Movement of a differential drive robot has non-linear dependence on the current position and orientation. A controller must be able to deal with the non-linearity of the plant. The controller must either linearize the plant and deal with special cases, or be non-linear itself. Once the controller is designed, implementation on a real robotic platform presents challenges due to the varying parameters of the plant. Robots of the same model may have different motor frictions. The surface the robot maneuvers on may change (e.g. carpet to tile). Batteries will drain, providing less power over time. A feed-forward neural network controller could overcome these challenges.

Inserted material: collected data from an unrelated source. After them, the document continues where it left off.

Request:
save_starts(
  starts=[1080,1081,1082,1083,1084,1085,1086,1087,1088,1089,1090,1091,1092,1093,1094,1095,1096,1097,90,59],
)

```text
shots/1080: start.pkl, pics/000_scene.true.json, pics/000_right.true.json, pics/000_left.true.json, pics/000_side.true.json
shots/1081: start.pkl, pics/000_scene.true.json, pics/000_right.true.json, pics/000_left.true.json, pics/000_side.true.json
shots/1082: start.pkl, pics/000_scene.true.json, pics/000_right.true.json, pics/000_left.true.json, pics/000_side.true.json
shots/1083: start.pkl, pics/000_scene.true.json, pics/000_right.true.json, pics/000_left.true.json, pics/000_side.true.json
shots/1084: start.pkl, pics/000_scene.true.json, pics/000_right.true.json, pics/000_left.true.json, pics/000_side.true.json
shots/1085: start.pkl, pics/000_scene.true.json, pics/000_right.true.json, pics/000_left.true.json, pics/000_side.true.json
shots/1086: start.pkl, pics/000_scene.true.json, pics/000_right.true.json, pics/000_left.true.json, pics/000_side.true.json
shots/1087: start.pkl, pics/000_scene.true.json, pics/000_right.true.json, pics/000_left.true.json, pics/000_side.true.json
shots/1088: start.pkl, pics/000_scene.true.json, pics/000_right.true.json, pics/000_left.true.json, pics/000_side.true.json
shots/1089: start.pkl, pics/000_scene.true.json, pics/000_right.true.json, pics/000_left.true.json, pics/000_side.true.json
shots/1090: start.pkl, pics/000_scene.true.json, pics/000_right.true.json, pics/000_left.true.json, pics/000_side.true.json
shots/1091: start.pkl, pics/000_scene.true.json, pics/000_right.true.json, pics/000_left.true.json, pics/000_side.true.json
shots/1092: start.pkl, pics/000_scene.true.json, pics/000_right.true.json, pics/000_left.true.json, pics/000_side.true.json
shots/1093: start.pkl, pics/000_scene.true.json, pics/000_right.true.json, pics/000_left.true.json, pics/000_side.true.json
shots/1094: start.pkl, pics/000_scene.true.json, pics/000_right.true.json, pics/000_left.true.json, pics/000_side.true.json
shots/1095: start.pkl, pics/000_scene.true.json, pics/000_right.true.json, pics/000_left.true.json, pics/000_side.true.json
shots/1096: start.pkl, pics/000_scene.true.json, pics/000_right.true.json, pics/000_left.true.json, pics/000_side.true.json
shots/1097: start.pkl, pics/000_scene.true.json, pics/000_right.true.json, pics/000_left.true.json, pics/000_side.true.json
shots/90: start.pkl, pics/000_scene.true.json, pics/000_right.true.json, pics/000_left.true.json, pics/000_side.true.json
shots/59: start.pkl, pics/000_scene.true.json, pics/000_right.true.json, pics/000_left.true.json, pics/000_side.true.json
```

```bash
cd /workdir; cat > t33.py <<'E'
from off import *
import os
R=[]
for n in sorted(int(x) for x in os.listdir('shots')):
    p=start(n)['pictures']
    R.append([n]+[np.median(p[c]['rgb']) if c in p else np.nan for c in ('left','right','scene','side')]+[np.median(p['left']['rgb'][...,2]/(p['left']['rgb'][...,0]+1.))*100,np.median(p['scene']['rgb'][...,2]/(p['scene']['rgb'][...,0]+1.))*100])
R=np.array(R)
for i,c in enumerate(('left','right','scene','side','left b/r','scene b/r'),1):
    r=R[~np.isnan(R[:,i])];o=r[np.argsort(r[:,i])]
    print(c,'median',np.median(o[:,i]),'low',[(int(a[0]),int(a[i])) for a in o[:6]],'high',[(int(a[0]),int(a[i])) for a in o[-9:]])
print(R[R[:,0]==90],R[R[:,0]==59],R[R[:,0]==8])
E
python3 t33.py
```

The network could learn the non-linearities of the plant and monitor the error for parameter changes and adapt to them. In this manner, a single controller can be designed for an ideal robot, and then used to populate a multi-robot colony without manually fine tuning the controller for each robot. This paper shall demonstrate such a controller, outlining design in simulation and implementation on Khepera robotic platforms.
机译:差动驱动机器人的运动对当前位置和方向具有非线性依赖性。控制器必须能够处理工厂的非线性问题。控制器必须要么线性化工厂并处理特殊情况,要么本身就是非线性的。一旦设计了控制器,由于工厂参数的变化,在真实的机器人平台上实施将带来挑战。相同型号的机器人可能具有不同的电机摩擦力。机器人操纵的表面可能会发生变化(例如地毯到瓷砖)。电池将耗尽,从而随着时间的流逝提供较少的电量。前馈神经网络控制器可以克服这些挑战。该网络可以了解设备的非线性并监控参数变化的误差并适应它们。通过这种方式,可以为理想的机器人设计单个控制器,然后将其用于填充多机器人群落,而无需手动为每个机器人微调控制器。本文将演示这种控制器,概述在Khepera机器人平台上的仿真和实现设计。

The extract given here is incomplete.